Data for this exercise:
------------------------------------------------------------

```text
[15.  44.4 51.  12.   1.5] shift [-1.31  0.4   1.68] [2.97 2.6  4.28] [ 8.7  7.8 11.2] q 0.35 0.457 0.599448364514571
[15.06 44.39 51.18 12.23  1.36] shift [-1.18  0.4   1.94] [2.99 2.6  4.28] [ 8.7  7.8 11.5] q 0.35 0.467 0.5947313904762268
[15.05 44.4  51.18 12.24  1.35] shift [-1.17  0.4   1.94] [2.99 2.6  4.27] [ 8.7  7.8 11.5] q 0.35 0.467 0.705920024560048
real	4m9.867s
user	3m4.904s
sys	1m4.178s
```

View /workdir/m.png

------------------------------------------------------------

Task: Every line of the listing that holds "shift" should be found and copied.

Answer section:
[15.  44.4 51.  12.   1.5] shift [-1.31  0.4   1.68] [2.97 2.6  4.28] [ 8.7  7.8 11.2] q 0.35 0.457 0.599448364514571
[15.06 44.39 51.18 12.23  1.36] shift [-1.18  0.4   1.94] [2.99 2.6  4.28] [ 8.7  7.8 11.5] q 0.35 0.467 0.5947313904762268
[15.05 44.4  51.18 12.24  1.35] shift [-1.17  0.4   1.94] [2.99 2.6  4.27] [ 8.7  7.8 11.5] q 0.35 0.467 0.705920024560048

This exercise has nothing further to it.